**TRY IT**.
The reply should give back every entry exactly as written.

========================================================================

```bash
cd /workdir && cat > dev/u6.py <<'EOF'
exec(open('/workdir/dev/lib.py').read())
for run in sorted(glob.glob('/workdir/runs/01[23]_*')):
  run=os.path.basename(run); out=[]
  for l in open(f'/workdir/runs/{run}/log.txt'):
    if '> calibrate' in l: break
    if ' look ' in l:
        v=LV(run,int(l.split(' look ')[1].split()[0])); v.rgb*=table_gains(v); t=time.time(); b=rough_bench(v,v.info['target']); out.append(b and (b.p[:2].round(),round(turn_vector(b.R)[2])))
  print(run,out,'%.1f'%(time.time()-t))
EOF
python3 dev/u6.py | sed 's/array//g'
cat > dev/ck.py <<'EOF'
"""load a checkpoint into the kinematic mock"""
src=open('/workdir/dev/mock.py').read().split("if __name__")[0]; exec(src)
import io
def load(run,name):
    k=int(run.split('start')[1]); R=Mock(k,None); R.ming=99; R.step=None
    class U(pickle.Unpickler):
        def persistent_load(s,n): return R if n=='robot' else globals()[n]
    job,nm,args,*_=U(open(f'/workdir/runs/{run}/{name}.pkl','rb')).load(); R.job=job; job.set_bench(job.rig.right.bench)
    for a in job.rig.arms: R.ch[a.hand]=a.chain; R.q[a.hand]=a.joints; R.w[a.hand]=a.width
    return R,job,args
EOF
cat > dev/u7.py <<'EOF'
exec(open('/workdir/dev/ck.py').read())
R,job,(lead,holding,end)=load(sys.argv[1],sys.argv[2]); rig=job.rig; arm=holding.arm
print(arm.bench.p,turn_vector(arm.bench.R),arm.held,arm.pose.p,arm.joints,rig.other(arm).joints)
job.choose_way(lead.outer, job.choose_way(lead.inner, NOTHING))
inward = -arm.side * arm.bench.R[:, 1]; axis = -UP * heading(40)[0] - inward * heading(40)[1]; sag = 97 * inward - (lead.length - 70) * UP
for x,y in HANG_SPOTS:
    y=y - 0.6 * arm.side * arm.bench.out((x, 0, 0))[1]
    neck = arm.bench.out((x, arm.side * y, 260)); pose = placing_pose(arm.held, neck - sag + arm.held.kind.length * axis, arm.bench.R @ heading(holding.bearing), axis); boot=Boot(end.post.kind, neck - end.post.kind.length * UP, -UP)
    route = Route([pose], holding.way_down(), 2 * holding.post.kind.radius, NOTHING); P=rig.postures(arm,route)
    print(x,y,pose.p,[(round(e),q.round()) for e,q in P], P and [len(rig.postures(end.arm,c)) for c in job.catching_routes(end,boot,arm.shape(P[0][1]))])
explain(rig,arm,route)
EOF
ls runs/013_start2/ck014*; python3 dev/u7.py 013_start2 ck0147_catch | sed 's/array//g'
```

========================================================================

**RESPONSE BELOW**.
```bash
cd /workdir && cat > dev/u6.py <<'EOF'
exec(open('/workdir/dev/lib.py').read())
for run in sorted(glob.glob('/workdir/runs/01[23]_*')):
  run=os.path.basename(run); out=[]
  for l in open(f'/workdir/runs/{run}/log.txt'):
    if '> calibrate' in l: break
    if ' look ' in l:
        v=LV(run,int(l.split(' look ')[1].split()[0])); v.rgb*=table_gains(v); t=time.time(); b=rough_bench(v,v.info['target']); out.append(b and (b.p[:2].round(),round(turn_vector(b.R)[2])))
  print(run,out,'%.1f'%(time.time()-t))
EOF
python3 dev/u6.py | sed 's/array//g'
cat > dev/ck.py <<'EOF'
"""load a checkpoint into the kinematic mock"""
src=open('/workdir/dev/mock.py').read().split("if __name__")[0]; exec(src)
import io
def load(run,name):
    k=int(run.split('start')[1]); R=Mock(k,None); R.ming=99; R.step=None
    class U(pickle.Unpickler):
        def persistent_load(s,n): return R if n=='robot' else globals()[n]
    job,nm,args,*_=U(open(f'/workdir/runs/{run}/{name}.pkl','rb')).load(); R.job=job; job.set_bench(job.rig.right.bench)
    for a in job.rig.arms: R.ch[a.hand]=a.chain; R.q[a.hand]=a.joints; R.w[a.hand]=a.width
    return R,job,args
EOF
cat > dev/u7.py <<'EOF'
exec(open('/workdir/dev/ck.py').read())
R,job,(lead,holding,end)=load(sys.argv[1],sys.argv[2]); rig=job.rig; arm=holding.arm
print(arm.bench.p,turn_vector(arm.bench.R),arm.held,arm.pose.p,arm.joints,rig.other(arm).joints)
job.choose_way(lead.outer, job.choose_way(lead.inner, NOTHING))
inward = -arm.side * arm.bench.R[:, 1]; axis = -UP * heading(40)[0] - inward * heading(40)[1]; sag = 97 * inward - (lead.length - 70) * UP
for x,y in HANG_SPOTS:
    y=y - 0.6 * arm.side * arm.bench.out((x, 0, 0))[1]
    neck = arm.bench.out((x, arm.side * y, 260)); pose = placing_pose(arm.held, neck - sag + arm.held.kind.length * axis, arm.bench.R @ heading(holding.bearing), axis); boot=Boot(end.post.kind, neck - end.post.kind.length * UP, -UP)
    route = Route([pose], holding.way_down(), 2 * holding.post.kind.radius, NOTHING); P=rig.postures(arm,route)
    print(x,y,pose.p,[(round(e),q.round()) for e,q in P], P and [len(rig.postures(end.arm,c)) for c in job.catching_routes(end,boot,arm.shape(P[0][1]))])
explain(rig,arm,route)
EOF
ls runs/013_start2/ck014*; python3 dev/u7.py 013_start2 ck0147_catch | sed 's/array//g'
```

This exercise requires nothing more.